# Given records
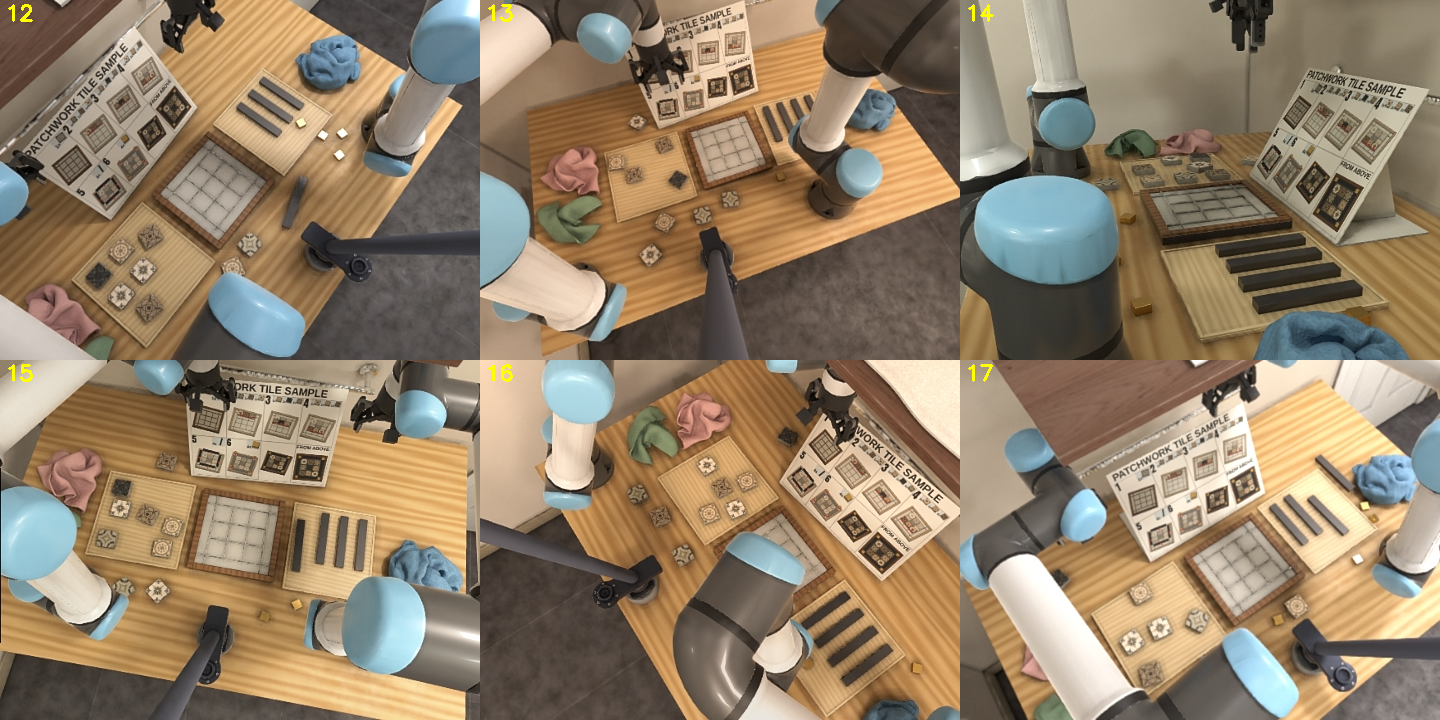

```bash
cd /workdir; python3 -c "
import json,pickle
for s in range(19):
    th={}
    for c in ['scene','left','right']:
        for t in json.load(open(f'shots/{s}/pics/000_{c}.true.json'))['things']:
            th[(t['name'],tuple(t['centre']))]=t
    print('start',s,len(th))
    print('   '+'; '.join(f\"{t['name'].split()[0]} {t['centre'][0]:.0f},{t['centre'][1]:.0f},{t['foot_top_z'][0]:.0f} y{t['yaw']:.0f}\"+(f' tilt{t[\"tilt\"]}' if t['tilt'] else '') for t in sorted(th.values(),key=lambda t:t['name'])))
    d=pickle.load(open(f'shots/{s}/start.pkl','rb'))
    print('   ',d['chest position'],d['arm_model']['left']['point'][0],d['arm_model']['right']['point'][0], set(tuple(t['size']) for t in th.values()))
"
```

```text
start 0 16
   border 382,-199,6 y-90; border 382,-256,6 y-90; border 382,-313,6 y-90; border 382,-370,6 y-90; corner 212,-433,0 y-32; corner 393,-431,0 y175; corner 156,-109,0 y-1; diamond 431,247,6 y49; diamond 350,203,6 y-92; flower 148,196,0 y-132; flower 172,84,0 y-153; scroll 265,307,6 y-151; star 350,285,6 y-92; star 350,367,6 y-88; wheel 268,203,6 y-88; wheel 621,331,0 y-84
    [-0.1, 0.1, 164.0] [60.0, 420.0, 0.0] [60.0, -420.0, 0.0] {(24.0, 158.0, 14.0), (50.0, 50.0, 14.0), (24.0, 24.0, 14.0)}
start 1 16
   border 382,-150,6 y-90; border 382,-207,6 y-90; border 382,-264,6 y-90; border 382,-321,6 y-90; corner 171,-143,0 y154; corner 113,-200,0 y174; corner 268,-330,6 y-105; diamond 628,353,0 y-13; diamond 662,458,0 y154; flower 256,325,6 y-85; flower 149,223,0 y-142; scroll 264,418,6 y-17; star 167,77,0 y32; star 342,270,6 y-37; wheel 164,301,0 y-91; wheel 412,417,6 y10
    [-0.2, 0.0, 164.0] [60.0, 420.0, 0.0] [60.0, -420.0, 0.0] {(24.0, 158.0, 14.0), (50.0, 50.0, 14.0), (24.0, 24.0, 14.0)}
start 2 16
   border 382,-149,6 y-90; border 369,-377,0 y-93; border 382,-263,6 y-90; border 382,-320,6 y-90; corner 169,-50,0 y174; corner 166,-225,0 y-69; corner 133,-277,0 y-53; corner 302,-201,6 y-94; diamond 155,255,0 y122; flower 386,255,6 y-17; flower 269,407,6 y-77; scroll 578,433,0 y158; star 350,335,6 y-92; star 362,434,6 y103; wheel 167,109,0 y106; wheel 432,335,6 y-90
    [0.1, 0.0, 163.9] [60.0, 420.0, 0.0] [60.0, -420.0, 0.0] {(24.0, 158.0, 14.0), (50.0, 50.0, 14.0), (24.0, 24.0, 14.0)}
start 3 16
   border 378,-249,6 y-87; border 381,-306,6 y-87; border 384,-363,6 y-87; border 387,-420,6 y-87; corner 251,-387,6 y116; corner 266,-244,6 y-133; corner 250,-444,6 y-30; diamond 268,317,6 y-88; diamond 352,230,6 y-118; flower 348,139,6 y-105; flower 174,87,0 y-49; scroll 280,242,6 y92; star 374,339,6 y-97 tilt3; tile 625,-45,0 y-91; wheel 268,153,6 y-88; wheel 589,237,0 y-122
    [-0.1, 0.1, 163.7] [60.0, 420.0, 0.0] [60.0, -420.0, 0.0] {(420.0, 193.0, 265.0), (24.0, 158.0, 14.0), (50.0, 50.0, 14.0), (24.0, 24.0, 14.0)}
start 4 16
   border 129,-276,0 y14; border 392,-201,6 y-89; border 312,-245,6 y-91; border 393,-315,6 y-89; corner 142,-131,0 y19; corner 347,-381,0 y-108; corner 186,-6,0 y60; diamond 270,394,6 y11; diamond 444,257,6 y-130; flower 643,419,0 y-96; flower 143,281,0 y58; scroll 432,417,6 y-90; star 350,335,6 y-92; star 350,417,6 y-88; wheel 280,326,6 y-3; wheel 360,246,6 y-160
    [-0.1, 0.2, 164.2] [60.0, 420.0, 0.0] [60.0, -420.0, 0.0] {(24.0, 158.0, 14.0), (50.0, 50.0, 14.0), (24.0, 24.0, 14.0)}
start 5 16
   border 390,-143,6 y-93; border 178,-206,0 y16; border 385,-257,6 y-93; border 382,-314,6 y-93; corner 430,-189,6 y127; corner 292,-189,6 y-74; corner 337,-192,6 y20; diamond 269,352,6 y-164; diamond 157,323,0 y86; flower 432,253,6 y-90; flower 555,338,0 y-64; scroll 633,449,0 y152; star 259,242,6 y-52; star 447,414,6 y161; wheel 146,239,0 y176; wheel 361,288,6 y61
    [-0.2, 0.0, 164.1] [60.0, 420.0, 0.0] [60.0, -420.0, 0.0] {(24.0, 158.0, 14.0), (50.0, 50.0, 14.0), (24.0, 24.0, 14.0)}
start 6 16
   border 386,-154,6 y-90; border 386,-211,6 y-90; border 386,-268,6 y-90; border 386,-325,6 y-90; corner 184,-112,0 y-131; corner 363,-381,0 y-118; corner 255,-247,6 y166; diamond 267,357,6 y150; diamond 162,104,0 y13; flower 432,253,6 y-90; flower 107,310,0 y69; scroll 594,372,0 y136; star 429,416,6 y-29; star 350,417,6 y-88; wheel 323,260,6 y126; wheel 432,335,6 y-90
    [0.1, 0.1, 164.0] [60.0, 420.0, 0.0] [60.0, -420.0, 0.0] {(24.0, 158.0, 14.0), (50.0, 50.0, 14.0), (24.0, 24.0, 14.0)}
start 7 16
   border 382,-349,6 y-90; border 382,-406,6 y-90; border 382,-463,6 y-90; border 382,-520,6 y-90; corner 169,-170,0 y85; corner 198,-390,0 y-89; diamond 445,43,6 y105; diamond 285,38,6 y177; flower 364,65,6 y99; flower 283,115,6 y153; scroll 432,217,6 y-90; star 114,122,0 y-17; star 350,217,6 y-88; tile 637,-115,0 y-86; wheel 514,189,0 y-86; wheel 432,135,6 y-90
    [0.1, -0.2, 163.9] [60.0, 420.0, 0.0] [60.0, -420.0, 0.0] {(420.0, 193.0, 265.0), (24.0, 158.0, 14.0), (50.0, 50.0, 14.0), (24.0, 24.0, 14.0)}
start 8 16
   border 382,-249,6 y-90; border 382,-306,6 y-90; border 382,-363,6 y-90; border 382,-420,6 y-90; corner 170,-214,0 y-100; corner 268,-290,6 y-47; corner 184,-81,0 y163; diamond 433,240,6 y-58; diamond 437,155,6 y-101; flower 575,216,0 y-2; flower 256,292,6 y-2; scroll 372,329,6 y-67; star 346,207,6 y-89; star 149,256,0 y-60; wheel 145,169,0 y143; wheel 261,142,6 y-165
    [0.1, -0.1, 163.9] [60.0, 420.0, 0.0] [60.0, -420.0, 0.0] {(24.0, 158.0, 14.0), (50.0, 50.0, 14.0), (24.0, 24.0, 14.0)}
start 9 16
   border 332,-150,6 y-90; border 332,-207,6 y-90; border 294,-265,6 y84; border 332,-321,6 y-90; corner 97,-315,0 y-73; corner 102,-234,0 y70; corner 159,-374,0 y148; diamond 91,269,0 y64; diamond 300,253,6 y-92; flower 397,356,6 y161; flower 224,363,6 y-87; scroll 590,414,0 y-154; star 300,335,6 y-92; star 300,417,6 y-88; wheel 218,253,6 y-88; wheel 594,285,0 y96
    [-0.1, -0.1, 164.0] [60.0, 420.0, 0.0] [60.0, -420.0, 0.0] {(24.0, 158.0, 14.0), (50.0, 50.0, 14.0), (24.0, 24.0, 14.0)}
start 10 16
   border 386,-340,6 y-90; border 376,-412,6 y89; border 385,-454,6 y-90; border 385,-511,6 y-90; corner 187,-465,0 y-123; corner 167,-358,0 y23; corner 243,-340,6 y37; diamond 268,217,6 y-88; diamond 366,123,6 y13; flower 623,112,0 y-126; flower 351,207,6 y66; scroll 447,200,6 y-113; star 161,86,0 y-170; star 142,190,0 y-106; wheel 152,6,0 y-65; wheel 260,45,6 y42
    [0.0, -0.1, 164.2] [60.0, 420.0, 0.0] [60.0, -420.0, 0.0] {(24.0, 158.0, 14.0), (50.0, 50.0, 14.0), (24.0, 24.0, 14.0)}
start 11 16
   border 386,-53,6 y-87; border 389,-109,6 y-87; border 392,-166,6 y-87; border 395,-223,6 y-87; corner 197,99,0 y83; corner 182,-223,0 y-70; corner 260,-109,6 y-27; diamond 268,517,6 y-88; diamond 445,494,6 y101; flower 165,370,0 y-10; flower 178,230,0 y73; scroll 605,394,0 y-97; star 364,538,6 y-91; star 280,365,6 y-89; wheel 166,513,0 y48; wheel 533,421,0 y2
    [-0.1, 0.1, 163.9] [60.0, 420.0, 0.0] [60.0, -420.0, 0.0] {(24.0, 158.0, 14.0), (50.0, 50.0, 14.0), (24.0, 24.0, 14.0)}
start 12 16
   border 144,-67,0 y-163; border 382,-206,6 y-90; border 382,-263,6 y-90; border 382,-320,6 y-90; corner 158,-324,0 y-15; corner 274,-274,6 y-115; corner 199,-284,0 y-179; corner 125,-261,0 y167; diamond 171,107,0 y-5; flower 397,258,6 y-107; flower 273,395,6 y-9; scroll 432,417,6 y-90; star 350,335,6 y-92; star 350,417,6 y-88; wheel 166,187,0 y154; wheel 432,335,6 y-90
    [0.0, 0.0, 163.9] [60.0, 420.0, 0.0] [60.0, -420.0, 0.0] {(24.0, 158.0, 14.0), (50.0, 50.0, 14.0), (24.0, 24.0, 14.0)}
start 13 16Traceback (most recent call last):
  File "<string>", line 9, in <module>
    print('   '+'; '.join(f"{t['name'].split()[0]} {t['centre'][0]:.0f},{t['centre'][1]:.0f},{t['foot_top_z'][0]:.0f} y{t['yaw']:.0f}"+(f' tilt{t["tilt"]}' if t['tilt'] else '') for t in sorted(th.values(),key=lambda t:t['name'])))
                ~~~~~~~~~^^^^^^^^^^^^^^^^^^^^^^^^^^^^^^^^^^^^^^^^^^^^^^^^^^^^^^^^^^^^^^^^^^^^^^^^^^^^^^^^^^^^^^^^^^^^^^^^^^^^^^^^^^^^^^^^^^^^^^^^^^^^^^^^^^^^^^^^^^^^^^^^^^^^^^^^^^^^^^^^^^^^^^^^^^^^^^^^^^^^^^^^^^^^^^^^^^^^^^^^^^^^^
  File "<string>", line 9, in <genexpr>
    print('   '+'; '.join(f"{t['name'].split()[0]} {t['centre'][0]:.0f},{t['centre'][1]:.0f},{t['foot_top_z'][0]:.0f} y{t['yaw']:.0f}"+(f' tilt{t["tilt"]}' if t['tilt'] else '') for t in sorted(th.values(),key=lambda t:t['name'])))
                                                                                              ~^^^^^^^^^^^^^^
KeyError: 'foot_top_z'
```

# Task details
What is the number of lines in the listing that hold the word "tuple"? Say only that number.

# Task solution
2